La plupart des textes expriment des idées politiques bien tranchées, c’est en tout cas ce que m’apprend un spectateur arabophone complice. Le morceau « Valéry Giscard d’Estaing », reprise de Cheikh Imam, retrace ironiquement les promesses évaporées de l’ancien président français lors d’une visite diplomatique en Egypte en 1975, comme par exemple « Il amènera le loup par la queue (traduction littérale de l’arabe signifiant « il fera l’impossible ») et nourrira jusqu’au dernier des affamés. » Remplacez Giscard par Moubarak et vous comprendrez un peu mieux l’implication de Maryam, Zeid et plus largement de nombreux jeunes groupes égyptiens dans le mouvement qui a renversé l’homme d’Etat en 2011. Halawella nous délivre donc un concert de pop au sens noble du terme. On remarquera la facilité avec laquelle les musiciens échangent de nombreuses fois leurs instruments ou passent de l’électrique à l’électronique. Le set glisse habilement sur cette douce soirée d’automne et, après un final électronique de haute voltige, Maryam Saleh laisse place à Tamer Abu Ghazaleh. Le siège est tout chaud.

Tamer Abu Ghazaleh est une figure majeure de la jeune et foisonnante scène arabe – notamment mise en lumière par le label Mostakell. Le concert va montrer plusieurs des multiples facettes de son talent. Il débute par une tendre mélodie jouée au oud par le Palestinien sur laquelle il se met à chanter d’une voix hypnotique. Les premiers morceaux s’inscrivent dans ce registre, habilement accompagnés par une rythmique basse – batterie très propre et un claviériste issu du classique aussi doué qu’impassible. Entre les morceaux, Tamer raconte parfois en anglais les textes qu’il chante en arabe. Certains appartiennent à des poètes anciens ou contemporains et évoquent « la lettre muette de l’alphabet » ou encore une bulle vidée de son existence. Une nouvelle complice me raconte cette fois-ci que le poème d’amour « Law kana li kalban » (Si j’avais deux cœurs) qui vient d’être joué magnifiquement appartiendrait selon une légende vraisemblable au poète antéislamique Qays ibn al-Moullawah.

J’assiste donc bouche bée à un concert d’une rare beauté lorsque tout à coup, au milieu d’un morceau, le pianiste Shadi El Hosseiny esquisse son premier sourire ! Alors, le concert dégénère et c’est le début d’une deuxième partie plus rock, faite d’expérimentation, de plaisanterie et de fête.

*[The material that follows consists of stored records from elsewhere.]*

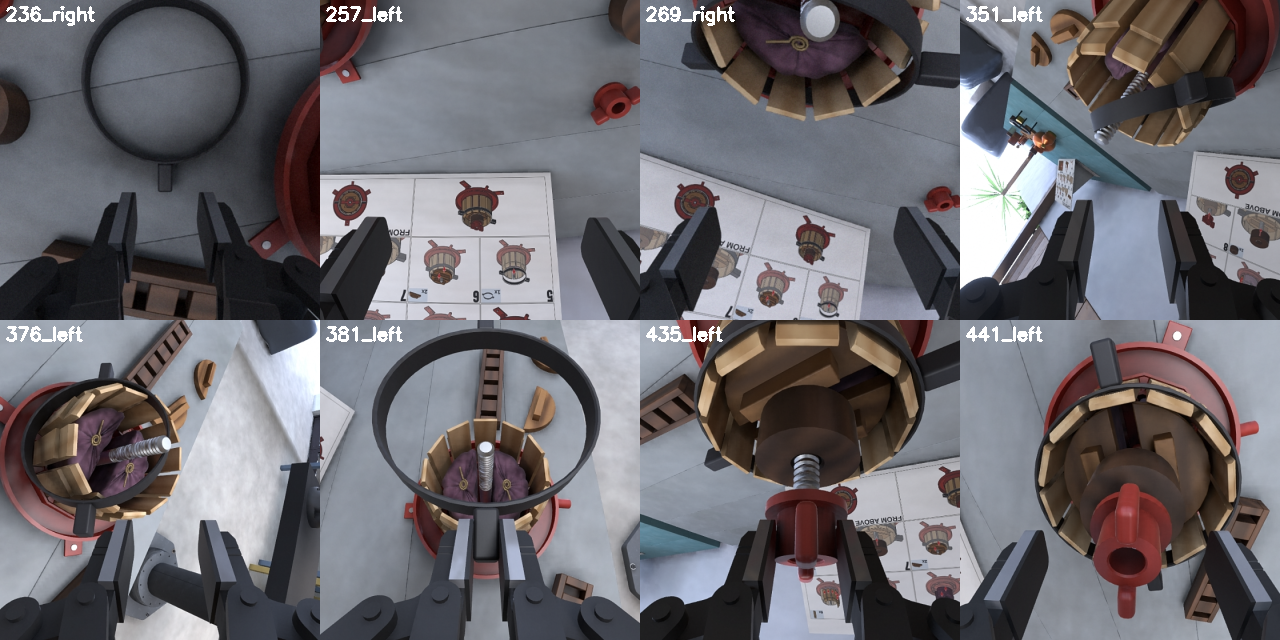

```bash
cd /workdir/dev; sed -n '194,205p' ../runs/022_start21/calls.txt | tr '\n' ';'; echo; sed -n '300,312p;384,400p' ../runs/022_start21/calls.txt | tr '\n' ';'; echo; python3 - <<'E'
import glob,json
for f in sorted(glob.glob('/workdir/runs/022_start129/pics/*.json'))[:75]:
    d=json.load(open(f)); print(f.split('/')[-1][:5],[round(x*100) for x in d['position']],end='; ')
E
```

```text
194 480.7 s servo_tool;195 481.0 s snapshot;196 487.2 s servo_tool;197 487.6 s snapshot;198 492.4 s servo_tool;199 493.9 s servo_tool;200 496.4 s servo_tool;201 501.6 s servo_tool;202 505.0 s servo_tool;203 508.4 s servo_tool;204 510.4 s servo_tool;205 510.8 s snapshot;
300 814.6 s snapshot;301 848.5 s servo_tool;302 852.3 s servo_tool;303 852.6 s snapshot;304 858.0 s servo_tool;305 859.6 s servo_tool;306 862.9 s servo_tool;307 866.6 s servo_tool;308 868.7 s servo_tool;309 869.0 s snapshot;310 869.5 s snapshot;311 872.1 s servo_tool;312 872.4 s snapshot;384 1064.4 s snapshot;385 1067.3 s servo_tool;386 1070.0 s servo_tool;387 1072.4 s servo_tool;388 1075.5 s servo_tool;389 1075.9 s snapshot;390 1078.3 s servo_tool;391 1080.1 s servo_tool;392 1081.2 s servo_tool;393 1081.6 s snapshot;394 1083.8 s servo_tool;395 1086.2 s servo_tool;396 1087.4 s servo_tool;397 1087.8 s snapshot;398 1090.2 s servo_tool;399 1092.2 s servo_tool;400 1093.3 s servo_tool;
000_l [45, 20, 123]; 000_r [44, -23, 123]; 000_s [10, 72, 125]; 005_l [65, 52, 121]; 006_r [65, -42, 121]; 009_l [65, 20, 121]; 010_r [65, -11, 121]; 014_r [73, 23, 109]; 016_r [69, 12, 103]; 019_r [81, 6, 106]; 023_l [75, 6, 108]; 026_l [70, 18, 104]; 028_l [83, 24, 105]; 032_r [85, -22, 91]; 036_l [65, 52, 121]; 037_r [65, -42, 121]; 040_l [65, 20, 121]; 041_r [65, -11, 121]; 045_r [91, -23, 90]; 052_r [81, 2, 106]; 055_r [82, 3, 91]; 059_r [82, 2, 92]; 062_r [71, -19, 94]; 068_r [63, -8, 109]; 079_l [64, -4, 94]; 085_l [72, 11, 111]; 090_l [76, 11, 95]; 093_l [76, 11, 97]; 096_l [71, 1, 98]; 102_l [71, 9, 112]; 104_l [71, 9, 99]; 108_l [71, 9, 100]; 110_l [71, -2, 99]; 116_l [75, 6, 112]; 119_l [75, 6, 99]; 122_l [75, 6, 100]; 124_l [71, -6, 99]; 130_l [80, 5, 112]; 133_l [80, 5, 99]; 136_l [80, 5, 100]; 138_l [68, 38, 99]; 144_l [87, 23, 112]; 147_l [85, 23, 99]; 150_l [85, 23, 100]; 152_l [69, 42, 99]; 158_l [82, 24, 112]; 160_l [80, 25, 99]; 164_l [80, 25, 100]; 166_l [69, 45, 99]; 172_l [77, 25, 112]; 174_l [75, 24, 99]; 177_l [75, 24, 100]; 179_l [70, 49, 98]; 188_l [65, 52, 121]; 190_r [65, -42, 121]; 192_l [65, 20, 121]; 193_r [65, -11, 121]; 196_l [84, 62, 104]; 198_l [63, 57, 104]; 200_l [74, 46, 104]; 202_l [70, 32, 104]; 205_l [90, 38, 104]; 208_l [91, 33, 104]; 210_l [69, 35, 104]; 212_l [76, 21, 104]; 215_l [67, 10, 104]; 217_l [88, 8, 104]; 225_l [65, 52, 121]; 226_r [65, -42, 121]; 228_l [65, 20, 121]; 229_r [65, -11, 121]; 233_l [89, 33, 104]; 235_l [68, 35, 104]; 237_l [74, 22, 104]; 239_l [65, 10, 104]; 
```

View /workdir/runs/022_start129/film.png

Le très beau public accroche et la plupart chantent les morceaux par cœur. Je réalise alors l’impact et le symbole de ces artistes. Certains morceaux atteignent des sommets transcendants et je voudrais qu’ils durent plus longtemps, que le groupe aille au bout de sa folie géniale. Puis Tamer Abu Ghazaleh reprend son visage intime le temps d’un rappel, et nous salue avec classe et simplicité. C’est déjà terminé.

Je pars avec la sensation d’en savoir un peu plus mais toujours trop peu sur la beauté du monde. Pendant ce temps où une scène du futur est en train d’éclore, il se passe des choses bien étranges chez Madame Arthur, le cabaret mitoyen. Mais ça, c’est une autre histoire.